Ce seul nom suffit à faire disparaître instantanément sa bonne humeur. Un instant, Regina envisagea même de ne pas répondre, mais elle appuya finalement sur le bouton. L’instant d’après, un cri perçant jaillit du haut-parleur si fort qu’elle éloigna instinctivement le téléphone de son oreille.
« Tu nous as piégés exprès ? Cet endroit ne peut même pas être appelé une maison ! C’est une sorte de ruine ! Il n’y a nulle part où dormir, pas de meubles, pas d’eau ! Où as-tu envoyé la famille de ton mari ? »
L’irritation monta en Regina, mais cette fois, elle n’avait aucune intention de se justifier ou de discuter. Au contraire, à sa propre surprise, elle se sentit parfaitement calme. Elle compta jusqu’à trois, puis répondit d’une voix égale et indifférente.
« Premièrement, je n’ai personnellement envoyé personne nulle part. Tu y es allée toi-même. Deuxièmement, si tu veux tellement aller t’y reposer, tu peux commencer par la rénovation. Apporte des meubles, installe des lits, rends la maison habitable. Ensuite tu pourras t’y reposer autant que tu voudras. »
Il y eut un silence à l’autre bout du fil. Il semblait que Nelly ne s’attendait pas à une telle réponse. Mais ensuite, elle explosa.

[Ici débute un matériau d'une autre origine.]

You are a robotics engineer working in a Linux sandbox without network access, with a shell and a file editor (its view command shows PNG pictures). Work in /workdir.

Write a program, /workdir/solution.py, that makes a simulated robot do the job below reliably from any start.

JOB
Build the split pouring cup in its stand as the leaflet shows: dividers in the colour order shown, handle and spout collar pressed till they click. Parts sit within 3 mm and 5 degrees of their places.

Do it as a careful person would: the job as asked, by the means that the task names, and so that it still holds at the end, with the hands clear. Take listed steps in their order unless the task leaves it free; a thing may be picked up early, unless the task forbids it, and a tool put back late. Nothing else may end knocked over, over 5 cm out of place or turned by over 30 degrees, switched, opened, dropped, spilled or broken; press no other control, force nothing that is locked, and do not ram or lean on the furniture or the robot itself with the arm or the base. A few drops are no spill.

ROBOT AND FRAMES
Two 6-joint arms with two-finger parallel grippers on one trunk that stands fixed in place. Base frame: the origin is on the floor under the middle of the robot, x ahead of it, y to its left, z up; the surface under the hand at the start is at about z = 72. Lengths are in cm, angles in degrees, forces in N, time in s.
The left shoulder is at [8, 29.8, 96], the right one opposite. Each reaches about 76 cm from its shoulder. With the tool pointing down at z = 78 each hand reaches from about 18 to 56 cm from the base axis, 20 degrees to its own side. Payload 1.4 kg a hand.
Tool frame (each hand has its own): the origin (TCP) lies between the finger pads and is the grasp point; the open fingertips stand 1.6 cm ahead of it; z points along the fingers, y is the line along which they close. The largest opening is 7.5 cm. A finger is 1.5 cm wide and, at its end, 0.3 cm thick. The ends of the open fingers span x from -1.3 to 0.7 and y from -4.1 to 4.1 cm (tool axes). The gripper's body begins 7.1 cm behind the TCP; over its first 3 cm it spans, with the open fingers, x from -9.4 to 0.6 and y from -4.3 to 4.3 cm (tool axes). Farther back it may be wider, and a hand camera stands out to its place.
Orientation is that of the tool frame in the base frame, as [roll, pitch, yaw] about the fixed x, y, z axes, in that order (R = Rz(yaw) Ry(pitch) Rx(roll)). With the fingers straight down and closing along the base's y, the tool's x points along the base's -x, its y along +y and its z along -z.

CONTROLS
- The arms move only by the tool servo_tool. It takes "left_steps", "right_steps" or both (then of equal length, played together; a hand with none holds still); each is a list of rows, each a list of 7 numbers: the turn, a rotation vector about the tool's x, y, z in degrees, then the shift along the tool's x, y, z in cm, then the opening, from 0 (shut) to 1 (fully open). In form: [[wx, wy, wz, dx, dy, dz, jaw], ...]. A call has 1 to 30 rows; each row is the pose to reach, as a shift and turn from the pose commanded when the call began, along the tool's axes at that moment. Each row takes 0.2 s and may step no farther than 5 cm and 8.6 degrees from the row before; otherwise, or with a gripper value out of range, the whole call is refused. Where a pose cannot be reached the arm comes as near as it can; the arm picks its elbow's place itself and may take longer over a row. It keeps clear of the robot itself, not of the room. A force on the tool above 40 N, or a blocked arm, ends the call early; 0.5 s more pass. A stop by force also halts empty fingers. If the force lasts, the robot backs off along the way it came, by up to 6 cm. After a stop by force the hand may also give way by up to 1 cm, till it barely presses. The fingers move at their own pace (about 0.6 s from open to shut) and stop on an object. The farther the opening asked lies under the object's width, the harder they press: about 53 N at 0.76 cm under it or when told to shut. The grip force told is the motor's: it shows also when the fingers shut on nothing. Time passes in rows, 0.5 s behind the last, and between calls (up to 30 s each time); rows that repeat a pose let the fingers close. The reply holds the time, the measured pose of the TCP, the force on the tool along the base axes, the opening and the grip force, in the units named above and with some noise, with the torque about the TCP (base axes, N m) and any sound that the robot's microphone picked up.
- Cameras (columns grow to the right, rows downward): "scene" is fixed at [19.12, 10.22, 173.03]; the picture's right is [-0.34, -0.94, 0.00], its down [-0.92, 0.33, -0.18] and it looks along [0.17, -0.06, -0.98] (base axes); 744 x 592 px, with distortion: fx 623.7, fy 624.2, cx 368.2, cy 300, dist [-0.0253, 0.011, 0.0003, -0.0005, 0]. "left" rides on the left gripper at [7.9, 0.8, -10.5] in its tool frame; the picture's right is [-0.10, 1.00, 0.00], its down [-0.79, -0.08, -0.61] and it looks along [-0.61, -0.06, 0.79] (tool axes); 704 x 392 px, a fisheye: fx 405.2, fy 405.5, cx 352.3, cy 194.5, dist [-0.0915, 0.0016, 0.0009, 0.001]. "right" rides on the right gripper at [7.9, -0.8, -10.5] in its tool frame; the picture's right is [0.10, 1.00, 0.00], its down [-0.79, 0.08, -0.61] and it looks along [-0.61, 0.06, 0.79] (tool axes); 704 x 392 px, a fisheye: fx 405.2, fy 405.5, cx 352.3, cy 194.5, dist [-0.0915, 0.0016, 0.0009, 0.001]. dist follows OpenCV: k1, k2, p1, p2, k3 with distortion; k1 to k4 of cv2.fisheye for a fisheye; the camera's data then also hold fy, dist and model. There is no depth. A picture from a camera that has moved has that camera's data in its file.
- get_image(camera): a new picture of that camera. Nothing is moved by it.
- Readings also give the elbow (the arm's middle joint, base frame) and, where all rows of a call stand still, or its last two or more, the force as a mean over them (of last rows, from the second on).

« Je ne veux plus te connaître ! » hurla-t-elle encore plus fort. « Tu as trouvé de quoi être fière, hein ? Une maison, tu appelles ça ! Tu aurais dû dire tout de suite que tu avais acheté une cabane ! Au diable toi et ta mer ! Et tu me rembourseras toutes les dépenses, compris ? L’essence, l’hôtel, tout ! »
Regina n’écoutait déjà più. Elle mit fin à l’appel et posa le téléphone sur la table.
Elle s’appuya contre le dossier de sa chaise, resta silencieuse quelques secondes, puis soudain, elle sourit. Pas méchamment, mais soulagée.
Enfin.
Pour la première fois, Nelly faisait face aux conséquences de sa propre arrogance. Elle n’avait pas réussi à obtenir ce qu’elle voulait par la pression. Elle n’avait pas réussi à forcer tout le monde à se plier à ses désirs. Et surtout, maintenant, elle y réfléchirait sans doute cent fois avant de revenir dans leur vie avec un nouveau lot d’exigences.
Que Nelly soit vexée. Qu’elle les considère coupables. Qu’elle raconte à toute la famille à quel point ils étaient horribles. Cela n’avait plus d’importance.
Parce que Regina et Mark avaient maintenant l’essentiel : leur petite maison au bord de la mer, un rêve commun, et, plus précieux que tout, la paix. Plus de demandes infinies. Plus l’impression que quelqu’un d’autre avait le droit de contrôler leur vie.
Et pour cela, pensa Regina en regardant par la fenêtre qui s’assombrissait, même un scandale comme celui-ci avait valu la peine d’être enduré.